Latar belakang tersebut mempengaruhi dan menentukan proses, pendekatan
dan teknik konseling. Artinya, berbagai pendekatan yang telah berkembang
secara historis dan dalam konteks budaya barat (Individualtistik) dapat
kurang sesuai dan bahkan menghambat proses konseling khusus dalam
konteks Indonesia yang memiliki sifat-sifat budaya yang kolektif.
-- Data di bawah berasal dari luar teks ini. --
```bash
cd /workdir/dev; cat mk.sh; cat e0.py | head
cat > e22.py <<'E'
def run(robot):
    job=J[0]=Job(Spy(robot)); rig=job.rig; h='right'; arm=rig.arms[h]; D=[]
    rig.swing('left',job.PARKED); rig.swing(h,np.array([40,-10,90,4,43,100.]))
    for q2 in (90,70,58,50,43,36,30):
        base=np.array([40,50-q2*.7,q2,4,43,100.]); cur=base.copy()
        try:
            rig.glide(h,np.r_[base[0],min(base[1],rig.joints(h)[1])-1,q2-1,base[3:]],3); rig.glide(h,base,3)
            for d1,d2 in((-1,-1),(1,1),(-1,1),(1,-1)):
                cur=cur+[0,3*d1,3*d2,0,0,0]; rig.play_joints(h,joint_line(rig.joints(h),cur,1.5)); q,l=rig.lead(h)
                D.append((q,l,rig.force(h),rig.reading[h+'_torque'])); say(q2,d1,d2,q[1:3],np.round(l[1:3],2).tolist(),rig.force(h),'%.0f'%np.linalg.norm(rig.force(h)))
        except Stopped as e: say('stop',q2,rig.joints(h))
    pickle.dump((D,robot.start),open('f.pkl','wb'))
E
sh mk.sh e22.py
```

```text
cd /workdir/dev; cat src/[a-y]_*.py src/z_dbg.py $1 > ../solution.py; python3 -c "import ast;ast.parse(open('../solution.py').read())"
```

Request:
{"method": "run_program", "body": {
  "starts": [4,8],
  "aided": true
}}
Karena itu,
72
konseling lintas agama dan budaya mesti memperhitungkan pendekatan-
pendekatan yang bersumber dari budaya asli masyarakat.
13. Konselor lintas agama dan budaya juga harus memiliki kompetensi atau
ketrampilan yang berwawasan lintas agama dan budaya, diantaranya yakni,
sadar dan menerima perbedaan dan persamaan nilai-nilai sosio-budaya yang
dimiliki konselor-konseli; sadar tentang kaidah, terutama tentang
implementasi pendekatan-pendekatan dan teknik konseling; konselor dalam
melaksanakan konseling harus mempergunakan pendekatan eklektik;
kesadaran konselor akan nilai-nilai budaya yang dimiliki konseli dapat
dijadikan landasan untuk melaksanakan konseling; menjadi pengetahuan,
terkait dengan budaya yang sebaiknya harus dikembangkan dan tentang
bagaiman konteks sosio-politik dan sosio-budaya dari kelompok etnis tertentu
mempengaruhi proses konseling, dan keterampilan membangun hubungan
dengan individu yang berasal dari latar belakang etnis yang berbeda.